I'm still rewriting this.
There is a link between what I sometimes refer to as the 'real' -meaning principled- left, and the conservative right. There is nothing new in admitting it. Liberals, on the other hand, and to put them in the least charitable light, want to have their cake and eat it too. They want the power and be liked for it.
Liberals are interested in freedom, their own and by extension, and most often only as extension, the freedom of others. The Left on the other hand sees capitalism as a fragmenting of social order; regardless of its benefits, after a brief flowering, the result is atomization and destruction. By such a definition, health, welfare, and education are more important freedoms than the one of economic independence.
I am not interested in economic freedom. I don't want to be wealthy, and I find the desire in others distasteful. The idea that I can or should hire someone else to clean my bathroom floor I find offensive. Private accumulation is inevitable, but that doesn't mean I have to celebrate it; on the contrary, it needs to be controlled and regulated. But then again most shopkeepers don't want to go around gobbling up their competetion, so there should be nothing really abnormal or about my opinion. Still, in this country many people, whether they are educated or not defend desires in strangers that in they shy away from or even abhor in their own lives.
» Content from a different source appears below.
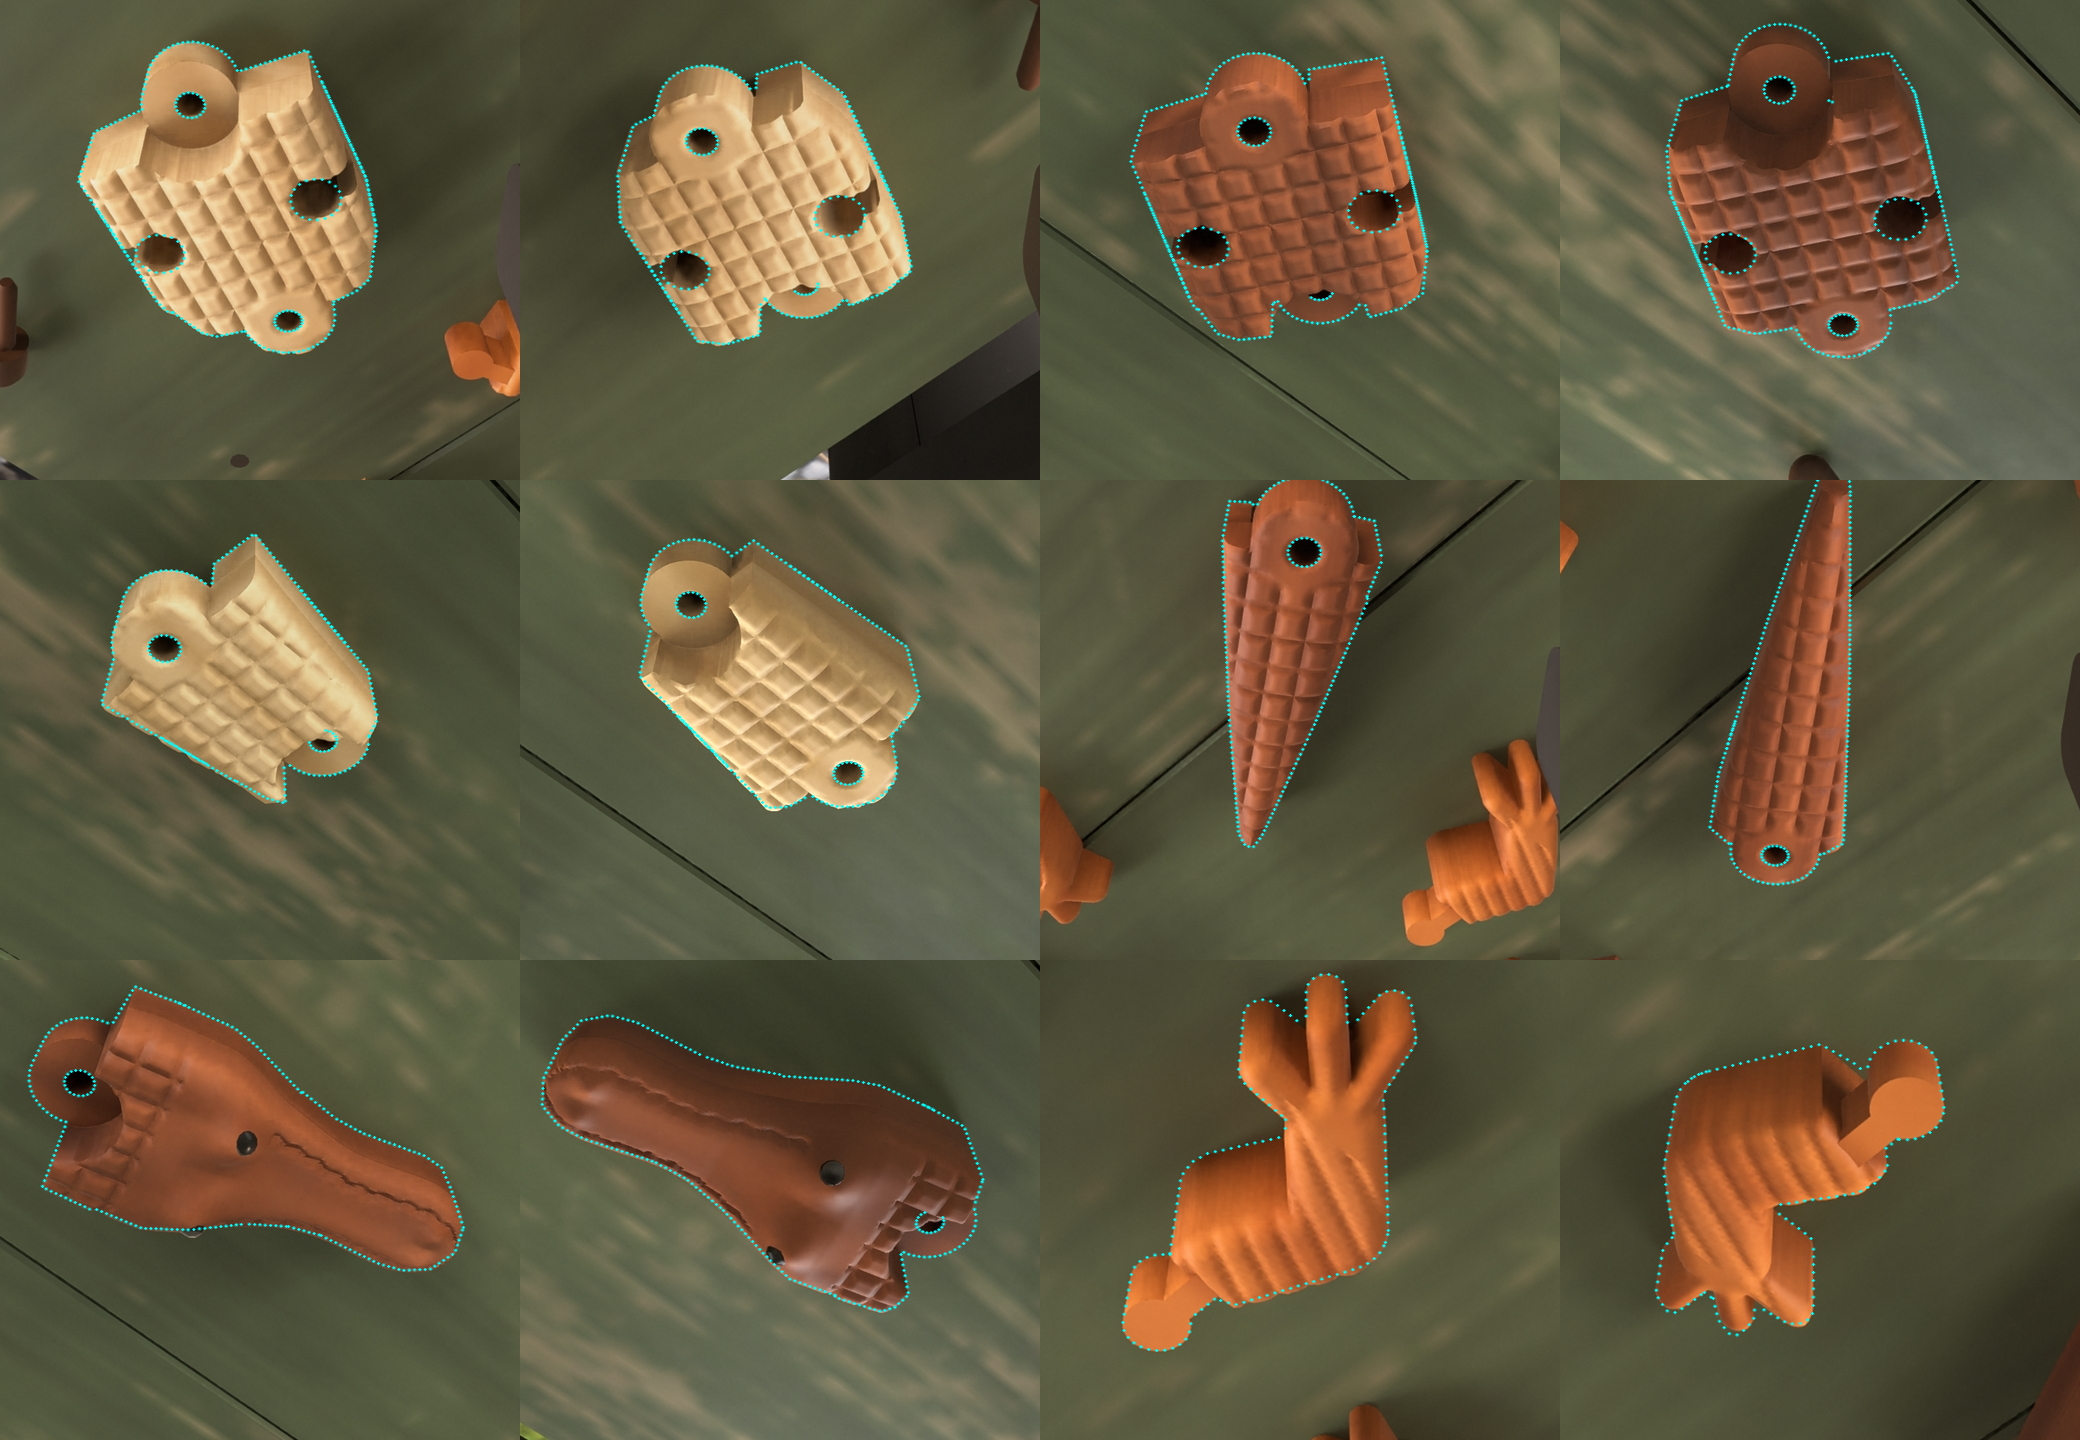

To a principled conservative, however, freedom is at least as problematic as it is to a leftist. A conservative after all wants stability, and capitalism prides itself on being the opposite. In the best of times it works by 'creative' distruction; even if the surface is calm, it's always churning below. Neoconservativism is famous for papering over such conflicts. Because of this, I've enjoyed reading Sub Judice.
The contradiction conservatives in capitalist cultures face is simple: if they are conservatives by sensibility, and not merely in the service of shallow self interest- the kind republicans enjoy and which gives liberals such tsuris, then they would be as conservative, and as principled - and maybe even happier- somewhere else. Plainsman is caught in a dilemma. On one level he might enjoy the debates going on in Tehran right now. On another level the limits on freedom would disturb him. He can't make up his mind between self interest and principle. It's interesting to watch the back and forth.